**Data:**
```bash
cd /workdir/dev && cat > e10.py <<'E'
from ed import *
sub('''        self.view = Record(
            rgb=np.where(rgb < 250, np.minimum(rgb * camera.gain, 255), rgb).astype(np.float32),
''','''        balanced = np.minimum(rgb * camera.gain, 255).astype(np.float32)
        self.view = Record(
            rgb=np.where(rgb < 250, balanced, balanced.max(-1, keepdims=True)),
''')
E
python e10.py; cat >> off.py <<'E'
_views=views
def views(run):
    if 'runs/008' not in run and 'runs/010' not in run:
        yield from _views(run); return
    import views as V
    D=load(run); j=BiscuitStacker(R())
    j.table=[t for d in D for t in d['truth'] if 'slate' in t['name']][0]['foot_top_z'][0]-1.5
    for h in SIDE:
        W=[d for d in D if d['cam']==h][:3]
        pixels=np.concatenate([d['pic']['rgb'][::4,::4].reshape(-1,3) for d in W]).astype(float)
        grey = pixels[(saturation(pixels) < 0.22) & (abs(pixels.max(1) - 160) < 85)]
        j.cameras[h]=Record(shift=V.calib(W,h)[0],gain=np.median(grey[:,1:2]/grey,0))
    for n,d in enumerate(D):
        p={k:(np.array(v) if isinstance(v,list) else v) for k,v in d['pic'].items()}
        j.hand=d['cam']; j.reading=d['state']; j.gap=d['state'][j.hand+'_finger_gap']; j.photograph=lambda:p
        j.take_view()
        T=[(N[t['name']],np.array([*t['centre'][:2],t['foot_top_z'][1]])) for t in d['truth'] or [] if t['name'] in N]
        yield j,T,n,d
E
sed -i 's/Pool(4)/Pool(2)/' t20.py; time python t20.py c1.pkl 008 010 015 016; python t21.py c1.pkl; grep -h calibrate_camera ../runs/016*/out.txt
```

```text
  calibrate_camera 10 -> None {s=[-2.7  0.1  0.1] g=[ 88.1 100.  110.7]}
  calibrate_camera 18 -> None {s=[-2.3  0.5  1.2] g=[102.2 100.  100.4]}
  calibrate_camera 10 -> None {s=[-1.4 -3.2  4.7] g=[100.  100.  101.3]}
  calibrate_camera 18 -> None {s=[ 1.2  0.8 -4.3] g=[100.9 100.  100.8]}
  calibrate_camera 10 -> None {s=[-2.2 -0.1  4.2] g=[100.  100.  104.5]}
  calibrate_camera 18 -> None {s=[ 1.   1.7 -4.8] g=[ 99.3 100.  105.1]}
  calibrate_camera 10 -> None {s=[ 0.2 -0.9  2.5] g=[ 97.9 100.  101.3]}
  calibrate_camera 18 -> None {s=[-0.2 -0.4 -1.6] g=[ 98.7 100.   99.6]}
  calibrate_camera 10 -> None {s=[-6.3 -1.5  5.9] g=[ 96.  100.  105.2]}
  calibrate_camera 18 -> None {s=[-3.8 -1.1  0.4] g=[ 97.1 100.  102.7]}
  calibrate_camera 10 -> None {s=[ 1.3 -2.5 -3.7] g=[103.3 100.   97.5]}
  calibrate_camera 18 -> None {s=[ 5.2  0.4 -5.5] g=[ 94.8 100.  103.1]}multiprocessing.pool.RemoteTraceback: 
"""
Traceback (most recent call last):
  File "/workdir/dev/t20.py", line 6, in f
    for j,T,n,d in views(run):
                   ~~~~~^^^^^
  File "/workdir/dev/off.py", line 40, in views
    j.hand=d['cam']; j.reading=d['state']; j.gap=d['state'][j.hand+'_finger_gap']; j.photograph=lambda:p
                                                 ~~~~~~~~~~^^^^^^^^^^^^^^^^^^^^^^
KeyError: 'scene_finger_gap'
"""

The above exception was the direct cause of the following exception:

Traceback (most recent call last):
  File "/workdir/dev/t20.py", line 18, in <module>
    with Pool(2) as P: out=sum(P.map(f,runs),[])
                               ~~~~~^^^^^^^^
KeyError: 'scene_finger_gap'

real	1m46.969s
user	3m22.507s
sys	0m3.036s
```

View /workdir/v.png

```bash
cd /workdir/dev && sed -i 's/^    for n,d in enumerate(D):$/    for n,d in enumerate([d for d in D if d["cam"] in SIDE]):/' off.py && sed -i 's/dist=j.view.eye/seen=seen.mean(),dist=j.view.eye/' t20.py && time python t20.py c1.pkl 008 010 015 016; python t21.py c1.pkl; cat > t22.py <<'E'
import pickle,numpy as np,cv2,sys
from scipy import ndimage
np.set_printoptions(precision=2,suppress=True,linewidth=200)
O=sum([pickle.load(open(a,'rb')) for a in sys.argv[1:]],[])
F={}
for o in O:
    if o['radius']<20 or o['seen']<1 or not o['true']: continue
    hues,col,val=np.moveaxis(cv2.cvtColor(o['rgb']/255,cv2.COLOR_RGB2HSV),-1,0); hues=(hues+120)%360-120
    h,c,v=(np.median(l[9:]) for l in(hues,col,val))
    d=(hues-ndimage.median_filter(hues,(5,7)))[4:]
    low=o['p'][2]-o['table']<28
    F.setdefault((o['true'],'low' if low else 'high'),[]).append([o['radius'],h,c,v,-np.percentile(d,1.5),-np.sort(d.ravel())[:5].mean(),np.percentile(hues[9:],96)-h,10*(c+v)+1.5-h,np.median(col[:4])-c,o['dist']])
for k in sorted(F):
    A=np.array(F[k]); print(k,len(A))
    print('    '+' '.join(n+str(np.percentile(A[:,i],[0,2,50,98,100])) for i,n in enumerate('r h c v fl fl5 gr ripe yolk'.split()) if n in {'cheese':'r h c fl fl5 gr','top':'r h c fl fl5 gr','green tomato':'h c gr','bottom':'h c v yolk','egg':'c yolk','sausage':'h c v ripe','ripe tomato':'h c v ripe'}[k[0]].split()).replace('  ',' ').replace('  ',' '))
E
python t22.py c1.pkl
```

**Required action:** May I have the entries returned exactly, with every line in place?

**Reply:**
```bash
cd /workdir/dev && cat > e10.py <<'E'
from ed import *
sub('''        self.view = Record(
            rgb=np.where(rgb < 250, np.minimum(rgb * camera.gain, 255), rgb).astype(np.float32),
''','''        balanced = np.minimum(rgb * camera.gain, 255).astype(np.float32)
        self.view = Record(
            rgb=np.where(rgb < 250, balanced, balanced.max(-1, keepdims=True)),
''')
E
python e10.py; cat >> off.py <<'E'
_views=views
def views(run):
    if 'runs/008' not in run and 'runs/010' not in run:
        yield from _views(run); return
    import views as V
    D=load(run); j=BiscuitStacker(R())
    j.table=[t for d in D for t in d['truth'] if 'slate' in t['name']][0]['foot_top_z'][0]-1.5
    for h in SIDE:
        W=[d for d in D if d['cam']==h][:3]
        pixels=np.concatenate([d['pic']['rgb'][::4,::4].reshape(-1,3) for d in W]).astype(float)
        grey = pixels[(saturation(pixels) < 0.22) & (abs(pixels.max(1) - 160) < 85)]
        j.cameras[h]=Record(shift=V.calib(W,h)[0],gain=np.median(grey[:,1:2]/grey,0))
    for n,d in enumerate(D):
        p={k:(np.array(v) if isinstance(v,list) else v) for k,v in d['pic'].items()}
        j.hand=d['cam']; j.reading=d['state']; j.gap=d['state'][j.hand+'_finger_gap']; j.photograph=lambda:p
        j.take_view()
        T=[(N[t['name']],np.array([*t['centre'][:2],t['foot_top_z'][1]])) for t in d['truth'] or [] if t['name'] in N]
        yield j,T,n,d
E
sed -i 's/Pool(4)/Pool(2)/' t20.py; time python t20.py c1.pkl 008 010 015 016; python t21.py c1.pkl; grep -h calibrate_camera ../runs/016*/out.txt
```

```text
  calibrate_camera 10 -> None {s=[-2.7  0.1  0.1] g=[ 88.1 100.  110.7]}
  calibrate_camera 18 -> None {s=[-2.3  0.5  1.2] g=[102.2 100.  100.4]}
  calibrate_camera 10 -> None {s=[-1.4 -3.2  4.7] g=[100.  100.  101.3]}
  calibrate_camera 18 -> None {s=[ 1.2  0.8 -4.3] g=[100.9 100.  100.8]}
  calibrate_camera 10 -> None {s=[-2.2 -0.1  4.2] g=[100.  100.  104.5]}
  calibrate_camera 18 -> None {s=[ 1.   1.7 -4.8] g=[ 99.3 100.  105.1]}
  calibrate_camera 10 -> None {s=[ 0.2 -0.9  2.5] g=[ 97.9 100.  101.3]}
  calibrate_camera 18 -> None {s=[-0.2 -0.4 -1.6] g=[ 98.7 100.   99.6]}
  calibrate_camera 10 -> None {s=[-6.3 -1.5  5.9] g=[ 96.  100.  105.2]}
  calibrate_camera 18 -> None {s=[-3.8 -1.1  0.4] g=[ 97.1 100.  102.7]}
  calibrate_camera 10 -> None {s=[ 1.3 -2.5 -3.7] g=[103.3 100.   97.5]}
  calibrate_camera 18 -> None {s=[ 5.2  0.4 -5.5] g=[ 94.8 100.  103.1]}multiprocessing.pool.RemoteTraceback: 
"""
Traceback (most recent call last):
  File "/workdir/dev/t20.py", line 6, in f
    for j,T,n,d in views(run):
                   ~~~~~^^^^^
  File "/workdir/dev/off.py", line 40, in views
    j.hand=d['cam']; j.reading=d['state']; j.gap=d['state'][j.hand+'_finger_gap']; j.photograph=lambda:p
                                                 ~~~~~~~~~~^^^^^^^^^^^^^^^^^^^^^^
KeyError: 'scene_finger_gap'
"""

The above exception was the direct cause of the following exception:

Traceback (most recent call last):
  File "/workdir/dev/t20.py", line 18, in <module>
    with Pool(2) as P: out=sum(P.map(f,runs),[])
                               ~~~~~^^^^^^^^
KeyError: 'scene_finger_gap'

real	1m46.969s
user	3m22.507s
sys	0m3.036s
```

View /workdir/v.png

```bash
cd /workdir/dev && sed -i 's/^    for n,d in enumerate(D):$/    for n,d in enumerate([d for d in D if d["cam"] in SIDE]):/' off.py && sed -i 's/dist=j.view.eye/seen=seen.mean(),dist=j.view.eye/' t20.py && time python t20.py c1.pkl 008 010 015 016; python t21.py c1.pkl; cat > t22.py <<'E'
import pickle,numpy as np,cv2,sys
from scipy import ndimage
np.set_printoptions(precision=2,suppress=True,linewidth=200)
O=sum([pickle.load(open(a,'rb')) for a in sys.argv[1:]],[])
F={}
for o in O:
    if o['radius']<20 or o['seen']<1 or not o['true']: continue
    hues,col,val=np.moveaxis(cv2.cvtColor(o['rgb']/255,cv2.COLOR_RGB2HSV),-1,0); hues=(hues+120)%360-120
    h,c,v=(np.median(l[9:]) for l in(hues,col,val))
    d=(hues-ndimage.median_filter(hues,(5,7)))[4:]
    low=o['p'][2]-o['table']<28
    F.setdefault((o['true'],'low' if low else 'high'),[]).append([o['radius'],h,c,v,-np.percentile(d,1.5),-np.sort(d.ravel())[:5].mean(),np.percentile(hues[9:],96)-h,10*(c+v)+1.5-h,np.median(col[:4])-c,o['dist']])
for k in sorted(F):
    A=np.array(F[k]); print(k,len(A))
    print('    '+' '.join(n+str(np.percentile(A[:,i],[0,2,50,98,100])) for i,n in enumerate('r h c v fl fl5 gr ripe yolk'.split()) if n in {'cheese':'r h c fl fl5 gr','top':'r h c fl fl5 gr','green tomato':'h c gr','bottom':'h c v yolk','egg':'c yolk','sausage':'h c v ripe','ripe tomato':'h c v ripe'}[k[0]].split()).replace('  ',' ').replace('  ',' '))
E
python t22.py c1.pkl
```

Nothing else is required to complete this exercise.